12. Verfahren zur Herstellung des Plasmids pBG9 nach Anspruch 9, welches umfaßt:

(a) das Schneiden des Plasmids pBG101-41, NRRL B-15905, mit der Endonuklease BamHI und das Versehen mit glatten Enden durch die Behandlung mit Bal-31 Exonuklease;

(b) das weitere Schneiden von pBG101-41 mit ClaI an der nur einmal vorkommenden Stelle in der pBR322-DNA;

(c) das Erhalten eines glattendigen/ClaI-Protein A Fragments aus dem Plasmid pAc37, und

(d) das Koppeln des Konstrukts aus (c) mit (b).

13. Verfahren zur Herstellung des Plasmids pBG3-2 nach Anspruch 9, welches umfaßt:

(a) das Verdauen des Plasmids pBR325 mit ClaI und SalI und Isolieren des 5368 bp-Fragments;

(b) das Verdauen von pBG5 nach Anspruch 9 mit ClaI und SalI und Isolieren des 2000 bp-Fragments;

(c) das Ligieren der in (a) und (b) erhaltenen Fragmente;

(d) das Verdauen des ligierten Produkts von (c) mit ClaI und Isolieren eines linearen Moleküls von 7,4 kb; und

(e) das Ligieren des 7,4 kb-Moleküls mit einem Linker- DNA-Fragment, das Stop-Codons enthält.

14. Verfahren zur Herstellung des Plasmids pBG3-2ΔN nach Anspruch 9, welches umfaßt:

(a) das Verdauen des Plasmids pBG3-2 nach Anspruch 9 mit der Restriktionsendonuklease Nde;

(b) das Extrahieren des verdauten Plasmids mit Phenol-Ether und das Fällen mit Ethanol; und

(c) das Religieren der in (b) erhaltenen Produkt-DNA bei verdünnter DNA-Konzentration.

15. Verfahren zur Herstellung eines Hybridproteins nach Anspruch 1, welches das Kultivieren von E. coli umfaßt, das eine lon oder pnp-Mutation aufweist und einen rekombinanten DNA-Übertragungsvektor nach Anspruch 4 beherbergt.

16. Verfahren zur Herstellung eines Hybridproteins nach Anspruch 2, welches das Kultivieren von E. coli umfaßt, das eine lon- oder pnp-Mutation aufweist und einen rekombinanten DNA-Übertragungsvektor nach Anspruch 5 beherbergt.

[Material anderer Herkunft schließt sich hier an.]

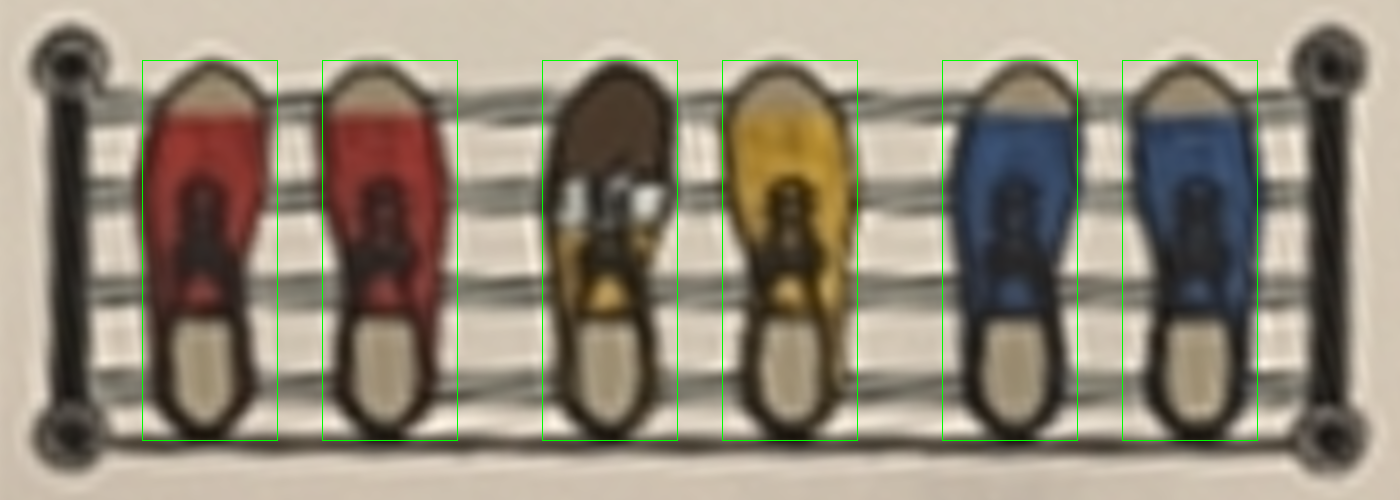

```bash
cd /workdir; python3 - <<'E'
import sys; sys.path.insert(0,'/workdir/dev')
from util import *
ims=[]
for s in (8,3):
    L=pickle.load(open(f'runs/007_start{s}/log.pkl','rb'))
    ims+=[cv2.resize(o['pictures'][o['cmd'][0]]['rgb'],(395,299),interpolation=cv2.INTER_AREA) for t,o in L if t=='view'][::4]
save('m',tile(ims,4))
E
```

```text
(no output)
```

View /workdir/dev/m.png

17. Verfahren zur Herstellung eines Hybridproteins nach Anspruch 3, welches das Kultivieren von E. coli umfaßt, das eine lon- oder pnp-Mutation aufweist und einen rekombinanten DNA-Übertragungsvektor beherbergt, der DNA mit der in Anspruch 6 definierten Nukleotidsequenz minus der letzten fünf Tripletts oder eine äquivalente Nukleotidsequenz, welche Basen enthält, deren translatierter Bereich für dieselbe Aminosäuresequenz kodiert, umfaßt.

18. Verfahren nach irgendeinem der Ansprüche 15 bis 17, worin der Vektor das Plasmid pBG3-2 oder das Plasmid pBG3-2ΔN nach Anspruch 9 ist.

19. Verfahren zur Herstellung eines anderen Proteins als β-Glucuronidase, welches das Kultivieren von E. coli umfaßt, das eine lon- oder pnp-Mutation aufweist und einen rekombinanten DNA-Übertragungsvektor beherbergt, der von dem E. coli co1E1-Plasmid abgeleitet ist und das Gen für das genannte Protein in funktioneller Verknüpfung mit DNA von β-Glucuronidase-Gen, wie von einem E. coli K-12-Derivat erhalten, umfaßt, bei dem das rop-Gen des Vektors teilweise oder vollständig deletiert oder auf andere Weise desaktiviert ist.

20. Verfahren nach Anspruch 19, worin das E. coli K-12-Derivat E. coli MS371 ist.

21. Verfahren nach irgendeinem der Ansprüche 15 bis 20, worin das E. coli, das eine lon- oder pnp-Mutation aufweist, ein E. coli K-12-Derivat ist.

22. Verfahren nach Anspruch 21, worin das E. coli K-12-Derivat E. coli SG20251, NRRL B-15918, oder E. coli PR13 ist.